However, starting over for many is just the beginning of overwhelming and devastating consequences. In regards to financial hardship, it’s never easy to start over and it’s especially not easy for victims of abuse.

As domestic violence is about power and control, abusers often isolate their partners and financial abuse tactics are commonly used. Generally the abuser controls every aspect of their lives, from how all of the money is spent, managing each of the bank accounts and paying all the bills, controlling all credit cards and any access to living independently in the outside world.

Many abusers do not allow their partner to work or earn money. Instead of negotiating the family finances and working through the income and debt ratios as most healthy couples do, financially abusive relationships are about maintaining that power and control over the other person and trapping them into a relationship making them feel helpless and totally dependent.

Financial abuse along with domestic violence abuse can happen to anyone regardless of their income, education or independent success. Additional warning signs to help determine if you may be in a financially abusive relationship includes:

  • Making you feel as though you don’t have a right to know any details about money or household decisions.
  • Forbidding you from working or attending school or training sessions to get ahead.
  • Overusing your credit cards or refusing to pay the bills.
  • Forcing you to file fraudulent tax returns.
  • Preventing you from obtaining or using credit cards.
  • Interfering with your performance at work through harassing activities like frequent telephone calls, emails or visits to your workplace.
  • Not allowing you to have any money on your own.
  • Controlling your cell phone and activity involving any bill.

Victims of domestic violence need to achieve financial independence as well as freedom from abuse.  The mission of the Allstate Foundation through a grant provided to Operation for HOPE Foundation is to provide free financial training and social support services for strategies that can help victims better understand and empower them to regain control over their economic provisions and finances.

The Allstate Foundation offers several financial management modules and curriculum for teaching victims of domestic violence about financial independence.

First if you feel that you are in an abusive relationship, please work with a domestic violence advocate or service provider to help you develop a plan that will keep you and your family safe. Seeking the help of an advocate who will provide a risk assessment and evaluate your needs and help with safety planning is an important step for you in preparing to leave an abusive relationship.

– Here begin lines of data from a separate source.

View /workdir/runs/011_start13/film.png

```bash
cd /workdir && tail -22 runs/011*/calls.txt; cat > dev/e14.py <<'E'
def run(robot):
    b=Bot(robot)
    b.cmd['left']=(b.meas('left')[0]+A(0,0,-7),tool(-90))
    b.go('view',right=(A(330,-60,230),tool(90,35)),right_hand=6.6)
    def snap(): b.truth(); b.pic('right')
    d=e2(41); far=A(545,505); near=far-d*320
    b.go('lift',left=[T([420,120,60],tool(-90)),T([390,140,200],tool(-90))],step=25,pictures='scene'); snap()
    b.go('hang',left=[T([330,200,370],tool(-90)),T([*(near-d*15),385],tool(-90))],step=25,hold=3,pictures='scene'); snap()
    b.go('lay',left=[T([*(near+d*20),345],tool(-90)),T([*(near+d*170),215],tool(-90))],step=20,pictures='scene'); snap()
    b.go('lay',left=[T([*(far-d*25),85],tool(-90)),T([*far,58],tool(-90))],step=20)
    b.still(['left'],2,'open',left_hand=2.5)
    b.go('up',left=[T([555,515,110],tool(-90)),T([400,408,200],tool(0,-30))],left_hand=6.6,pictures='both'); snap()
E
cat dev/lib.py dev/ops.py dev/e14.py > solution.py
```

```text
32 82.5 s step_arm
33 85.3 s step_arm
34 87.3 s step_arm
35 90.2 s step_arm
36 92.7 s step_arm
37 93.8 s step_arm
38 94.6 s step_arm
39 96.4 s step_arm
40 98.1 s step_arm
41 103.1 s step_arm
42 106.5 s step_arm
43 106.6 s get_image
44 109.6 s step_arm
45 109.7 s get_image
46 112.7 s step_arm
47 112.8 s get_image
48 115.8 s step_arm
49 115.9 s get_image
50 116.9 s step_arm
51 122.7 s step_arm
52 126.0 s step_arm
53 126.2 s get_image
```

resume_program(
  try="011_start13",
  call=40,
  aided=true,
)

You may also want to consider filing a temporary restraining order or stay away order especially if you have experienced threats or feel that you are in any danger.

Always taking care of yourself and your children is your No. 1 priority. If you have an option of planning to leave the abusive relationship, consider finding ways to save some cash for yourself for emergencies, by saving change from purchases, receiving performance bonuses from work or cash tips and stashing away in a safe place with a friend, secret bank account or safety deposit box.

With education, assistance and support you can become a successful money manager and work toward setting and achieving your own financial goals depending on your personal needs.

Your financial status may change dramatically after leaving your partner. Estimate your current living expenses, including any money you may spend on the children. Some of the assets that may be divided in a divorce include your home, savings, retirement plans, and household items—furniture, dishes, tools and equipment.

In addition to working with Allstate Foundation, Operation for HOPE Foundation was awarded through 4imprint-One by One Charitable Giving a variety of flash drives to provide case managers and community partners for victims of domestic violence to store their documents and records.

It’s important to have copies of critical documents stored in a safe place. Documentation regarding joint property can also be very helpful along with photographs of pay check stubs, tax returns, life insurance policies, birth certificates, restraining orders and any important documents that need to be readily available.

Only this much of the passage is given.